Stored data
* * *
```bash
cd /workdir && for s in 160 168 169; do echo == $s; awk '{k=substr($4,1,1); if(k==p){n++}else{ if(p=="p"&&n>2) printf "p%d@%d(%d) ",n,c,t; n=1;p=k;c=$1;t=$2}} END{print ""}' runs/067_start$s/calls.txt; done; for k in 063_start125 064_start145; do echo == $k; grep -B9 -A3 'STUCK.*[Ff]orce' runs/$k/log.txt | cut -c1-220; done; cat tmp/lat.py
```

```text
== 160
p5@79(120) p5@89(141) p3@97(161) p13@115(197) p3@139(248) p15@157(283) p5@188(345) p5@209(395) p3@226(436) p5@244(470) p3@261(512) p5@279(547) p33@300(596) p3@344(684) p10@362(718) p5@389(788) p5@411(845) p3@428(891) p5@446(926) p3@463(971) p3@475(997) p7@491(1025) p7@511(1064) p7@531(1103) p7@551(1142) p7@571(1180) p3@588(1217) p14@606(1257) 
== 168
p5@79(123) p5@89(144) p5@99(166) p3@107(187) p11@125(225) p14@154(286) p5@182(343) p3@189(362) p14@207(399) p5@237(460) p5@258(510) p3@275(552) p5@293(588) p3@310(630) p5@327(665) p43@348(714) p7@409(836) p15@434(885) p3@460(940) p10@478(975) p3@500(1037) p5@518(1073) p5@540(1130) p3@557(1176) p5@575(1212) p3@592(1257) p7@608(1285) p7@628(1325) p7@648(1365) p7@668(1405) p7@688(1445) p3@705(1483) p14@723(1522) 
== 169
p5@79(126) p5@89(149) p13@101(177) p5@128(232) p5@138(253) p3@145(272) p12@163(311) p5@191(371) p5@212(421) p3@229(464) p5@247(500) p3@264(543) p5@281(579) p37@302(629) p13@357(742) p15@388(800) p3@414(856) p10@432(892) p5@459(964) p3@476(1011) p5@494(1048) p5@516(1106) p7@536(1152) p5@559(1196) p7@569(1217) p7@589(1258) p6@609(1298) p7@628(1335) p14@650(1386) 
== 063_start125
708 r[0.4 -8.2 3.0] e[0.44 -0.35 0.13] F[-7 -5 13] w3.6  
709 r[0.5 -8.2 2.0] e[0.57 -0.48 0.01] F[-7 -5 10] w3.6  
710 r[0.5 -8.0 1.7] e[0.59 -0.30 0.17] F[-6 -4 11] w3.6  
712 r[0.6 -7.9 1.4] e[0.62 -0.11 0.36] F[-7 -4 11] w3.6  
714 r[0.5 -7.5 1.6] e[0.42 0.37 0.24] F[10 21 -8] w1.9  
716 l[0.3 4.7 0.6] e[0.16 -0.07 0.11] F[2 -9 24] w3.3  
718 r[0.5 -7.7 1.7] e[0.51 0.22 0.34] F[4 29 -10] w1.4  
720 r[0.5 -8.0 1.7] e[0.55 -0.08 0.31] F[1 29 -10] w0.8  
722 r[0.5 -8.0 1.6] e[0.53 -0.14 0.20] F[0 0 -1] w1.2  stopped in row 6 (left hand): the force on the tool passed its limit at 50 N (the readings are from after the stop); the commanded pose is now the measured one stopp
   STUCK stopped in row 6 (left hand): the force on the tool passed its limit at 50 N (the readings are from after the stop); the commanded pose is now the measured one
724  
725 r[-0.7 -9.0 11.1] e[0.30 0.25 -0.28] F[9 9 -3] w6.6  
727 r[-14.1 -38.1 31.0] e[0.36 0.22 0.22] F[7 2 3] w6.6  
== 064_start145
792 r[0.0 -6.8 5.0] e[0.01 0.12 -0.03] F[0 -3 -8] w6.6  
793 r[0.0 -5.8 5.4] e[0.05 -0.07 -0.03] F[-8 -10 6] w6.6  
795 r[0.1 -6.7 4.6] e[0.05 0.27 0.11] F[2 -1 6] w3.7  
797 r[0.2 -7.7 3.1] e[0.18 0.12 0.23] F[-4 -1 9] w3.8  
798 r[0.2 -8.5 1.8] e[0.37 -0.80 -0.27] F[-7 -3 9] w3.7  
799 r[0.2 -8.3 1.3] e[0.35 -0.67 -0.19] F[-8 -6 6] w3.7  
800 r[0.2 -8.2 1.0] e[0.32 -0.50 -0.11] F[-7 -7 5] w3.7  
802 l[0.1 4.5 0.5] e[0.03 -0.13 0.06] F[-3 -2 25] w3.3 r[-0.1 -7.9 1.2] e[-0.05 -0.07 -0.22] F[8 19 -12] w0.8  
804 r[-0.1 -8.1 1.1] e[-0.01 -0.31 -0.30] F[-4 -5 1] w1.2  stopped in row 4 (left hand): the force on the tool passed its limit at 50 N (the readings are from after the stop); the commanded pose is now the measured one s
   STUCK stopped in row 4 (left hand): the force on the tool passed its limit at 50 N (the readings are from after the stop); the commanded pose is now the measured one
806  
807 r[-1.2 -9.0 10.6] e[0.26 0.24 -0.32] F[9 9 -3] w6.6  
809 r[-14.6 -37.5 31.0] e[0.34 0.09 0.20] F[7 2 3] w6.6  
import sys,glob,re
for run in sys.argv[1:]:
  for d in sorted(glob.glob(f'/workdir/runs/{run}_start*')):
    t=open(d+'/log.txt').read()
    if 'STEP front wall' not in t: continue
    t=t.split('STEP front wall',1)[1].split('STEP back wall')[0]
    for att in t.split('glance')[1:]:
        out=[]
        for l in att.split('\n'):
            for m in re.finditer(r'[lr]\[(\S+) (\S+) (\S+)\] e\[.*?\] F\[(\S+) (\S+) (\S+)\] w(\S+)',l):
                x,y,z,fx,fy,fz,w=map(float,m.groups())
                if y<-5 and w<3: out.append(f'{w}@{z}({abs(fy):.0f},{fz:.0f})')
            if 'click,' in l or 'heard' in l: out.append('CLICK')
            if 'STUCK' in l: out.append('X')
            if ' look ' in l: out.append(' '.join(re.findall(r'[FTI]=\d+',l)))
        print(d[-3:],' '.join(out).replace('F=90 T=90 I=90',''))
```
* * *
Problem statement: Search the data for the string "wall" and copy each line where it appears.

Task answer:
    if 'STEP front wall' not in t: continue
    t=t.split('STEP front wall',1)[1].split('STEP back wall')[0]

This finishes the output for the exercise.